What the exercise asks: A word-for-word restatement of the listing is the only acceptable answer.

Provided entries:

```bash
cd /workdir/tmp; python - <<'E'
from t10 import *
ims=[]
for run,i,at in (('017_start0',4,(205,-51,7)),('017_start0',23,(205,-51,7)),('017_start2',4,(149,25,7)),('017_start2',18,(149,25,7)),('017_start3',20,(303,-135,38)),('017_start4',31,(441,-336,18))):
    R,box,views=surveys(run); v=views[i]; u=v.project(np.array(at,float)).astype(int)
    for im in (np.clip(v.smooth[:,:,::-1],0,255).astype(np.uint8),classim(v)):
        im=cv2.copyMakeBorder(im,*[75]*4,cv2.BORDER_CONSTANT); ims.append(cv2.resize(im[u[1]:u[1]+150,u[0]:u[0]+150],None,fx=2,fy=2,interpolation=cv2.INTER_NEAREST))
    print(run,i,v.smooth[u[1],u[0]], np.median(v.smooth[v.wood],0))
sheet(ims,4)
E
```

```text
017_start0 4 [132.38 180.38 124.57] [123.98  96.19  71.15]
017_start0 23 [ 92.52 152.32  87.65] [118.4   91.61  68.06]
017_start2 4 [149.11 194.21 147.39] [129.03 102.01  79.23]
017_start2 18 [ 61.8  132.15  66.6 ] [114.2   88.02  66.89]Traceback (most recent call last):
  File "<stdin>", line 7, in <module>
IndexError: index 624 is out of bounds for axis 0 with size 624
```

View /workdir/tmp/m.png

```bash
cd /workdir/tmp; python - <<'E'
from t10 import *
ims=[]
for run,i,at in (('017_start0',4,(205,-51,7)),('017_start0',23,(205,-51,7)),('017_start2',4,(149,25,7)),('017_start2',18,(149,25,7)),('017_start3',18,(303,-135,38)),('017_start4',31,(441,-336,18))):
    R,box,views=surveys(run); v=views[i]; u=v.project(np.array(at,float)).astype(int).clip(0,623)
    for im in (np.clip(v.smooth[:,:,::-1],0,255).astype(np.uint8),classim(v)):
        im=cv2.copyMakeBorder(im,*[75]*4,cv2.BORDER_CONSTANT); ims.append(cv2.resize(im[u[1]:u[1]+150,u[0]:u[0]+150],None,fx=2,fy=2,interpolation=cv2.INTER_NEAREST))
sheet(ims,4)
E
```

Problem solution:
```bash
cd /workdir/tmp; python - <<'E'
from t10 import *
ims=[]
for run,i,at in (('017_start0',4,(205,-51,7)),('017_start0',23,(205,-51,7)),('017_start2',4,(149,25,7)),('017_start2',18,(149,25,7)),('017_start3',20,(303,-135,38)),('017_start4',31,(441,-336,18))):
    R,box,views=surveys(run); v=views[i]; u=v.project(np.array(at,float)).astype(int)
    for im in (np.clip(v.smooth[:,:,::-1],0,255).astype(np.uint8),classim(v)):
        im=cv2.copyMakeBorder(im,*[75]*4,cv2.BORDER_CONSTANT); ims.append(cv2.resize(im[u[1]:u[1]+150,u[0]:u[0]+150],None,fx=2,fy=2,interpolation=cv2.INTER_NEAREST))
    print(run,i,v.smooth[u[1],u[0]], np.median(v.smooth[v.wood],0))
sheet(ims,4)
E
```

```text
017_start0 4 [132.38 180.38 124.57] [123.98  96.19  71.15]
017_start0 23 [ 92.52 152.32  87.65] [118.4   91.61  68.06]
017_start2 4 [149.11 194.21 147.39] [129.03 102.01  79.23]
017_start2 18 [ 61.8  132.15  66.6 ] [114.2   88.02  66.89]Traceback (most recent call last):
  File "<stdin>", line 7, in <module>
IndexError: index 624 is out of bounds for axis 0 with size 624
```

View /workdir/tmp/m.png

```bash
cd /workdir/tmp; python - <<'E'
from t10 import *
ims=[]
for run,i,at in (('017_start0',4,(205,-51,7)),('017_start0',23,(205,-51,7)),('017_start2',4,(149,25,7)),('017_start2',18,(149,25,7)),('017_start3',18,(303,-135,38)),('017_start4',31,(441,-336,18))):
    R,box,views=surveys(run); v=views[i]; u=v.project(np.array(at,float)).astype(int).clip(0,623)
    for im in (np.clip(v.smooth[:,:,::-1],0,255).astype(np.uint8),classim(v)):
        im=cv2.copyMakeBorder(im,*[75]*4,cv2.BORDER_CONSTANT); ims.append(cv2.resize(im[u[1]:u[1]+150,u[0]:u[0]+150],None,fx=2,fy=2,interpolation=cv2.INTER_NEAREST))
sheet(ims,4)
E
```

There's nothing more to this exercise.